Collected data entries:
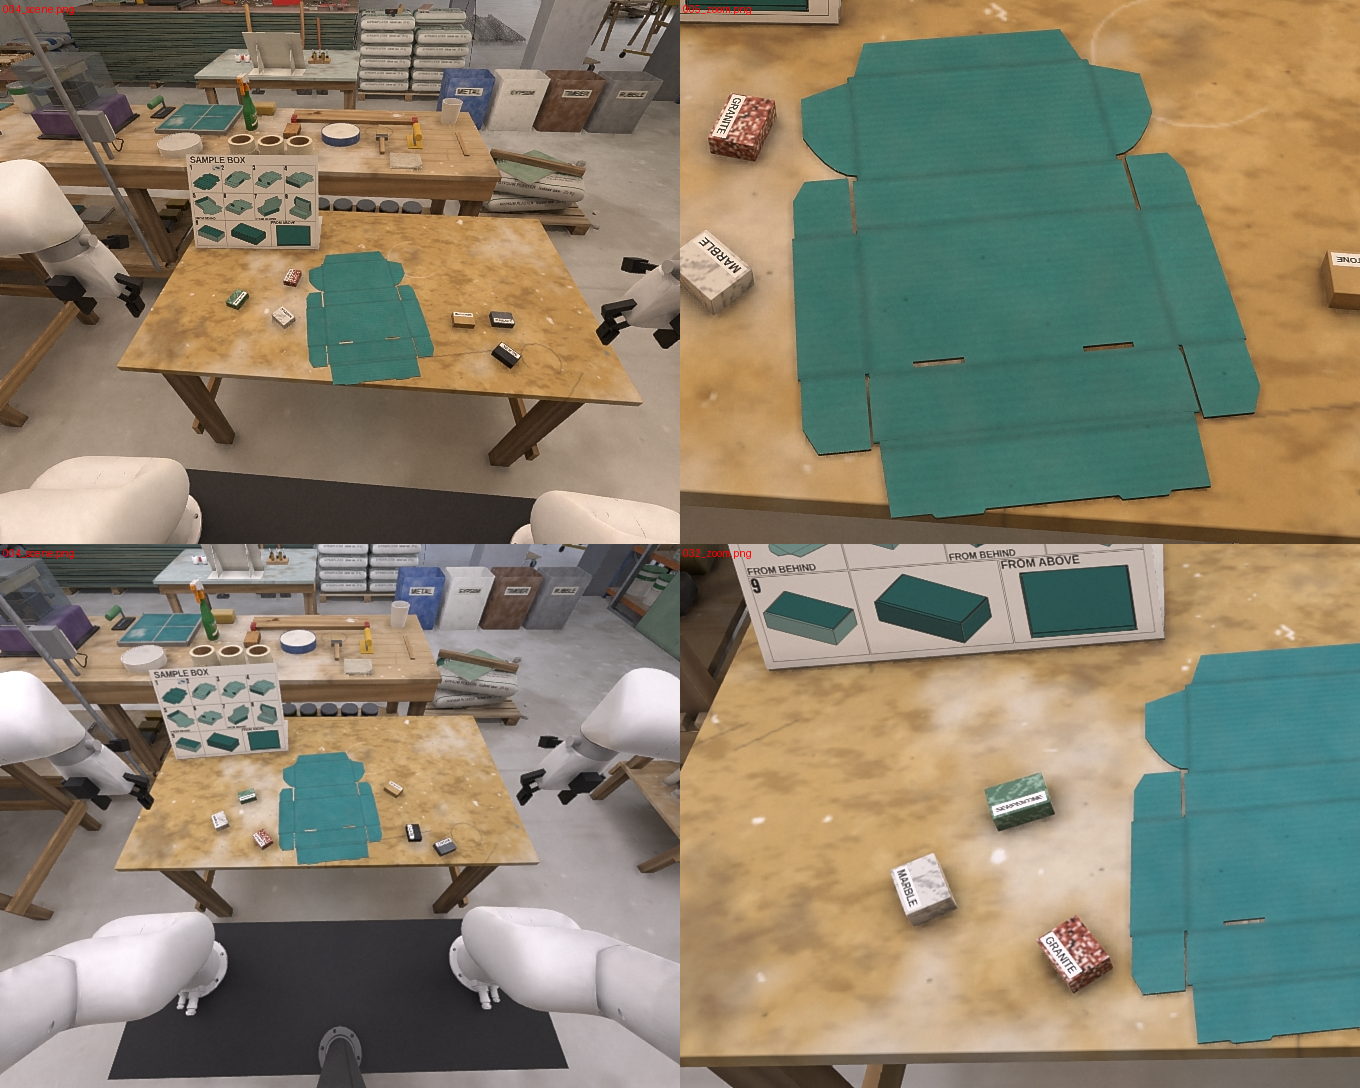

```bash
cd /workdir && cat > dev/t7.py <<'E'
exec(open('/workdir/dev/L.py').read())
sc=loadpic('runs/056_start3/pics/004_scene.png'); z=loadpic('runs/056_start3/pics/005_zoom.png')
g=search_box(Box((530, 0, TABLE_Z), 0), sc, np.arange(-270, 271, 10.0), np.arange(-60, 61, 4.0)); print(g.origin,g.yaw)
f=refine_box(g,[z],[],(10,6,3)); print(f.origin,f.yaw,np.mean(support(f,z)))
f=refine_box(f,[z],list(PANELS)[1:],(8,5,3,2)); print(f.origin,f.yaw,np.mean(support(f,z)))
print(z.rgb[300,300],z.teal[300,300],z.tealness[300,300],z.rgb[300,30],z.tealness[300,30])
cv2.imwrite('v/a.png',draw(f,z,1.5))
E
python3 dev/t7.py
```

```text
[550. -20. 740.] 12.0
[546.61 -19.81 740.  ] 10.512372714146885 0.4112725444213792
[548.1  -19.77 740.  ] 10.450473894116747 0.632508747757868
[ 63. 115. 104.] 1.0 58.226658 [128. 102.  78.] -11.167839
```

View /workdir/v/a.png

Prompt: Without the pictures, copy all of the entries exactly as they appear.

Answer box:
```bash
cd /workdir && cat > dev/t7.py <<'E'
exec(open('/workdir/dev/L.py').read())
sc=loadpic('runs/056_start3/pics/004_scene.png'); z=loadpic('runs/056_start3/pics/005_zoom.png')
g=search_box(Box((530, 0, TABLE_Z), 0), sc, np.arange(-270, 271, 10.0), np.arange(-60, 61, 4.0)); print(g.origin,g.yaw)
f=refine_box(g,[z],[],(10,6,3)); print(f.origin,f.yaw,np.mean(support(f,z)))
f=refine_box(f,[z],list(PANELS)[1:],(8,5,3,2)); print(f.origin,f.yaw,np.mean(support(f,z)))
print(z.rgb[300,300],z.teal[300,300],z.tealness[300,300],z.rgb[300,30],z.tealness[300,30])
cv2.imwrite('v/a.png',draw(f,z,1.5))
E
python3 dev/t7.py
```

```text
[550. -20. 740.] 12.0
[546.61 -19.81 740.  ] 10.512372714146885 0.4112725444213792
[548.1  -19.77 740.  ] 10.450473894116747 0.632508747757868
[ 63. 115. 104.] 1.0 58.226658 [128. 102.  78.] -11.167839
```

View /workdir/v/a.png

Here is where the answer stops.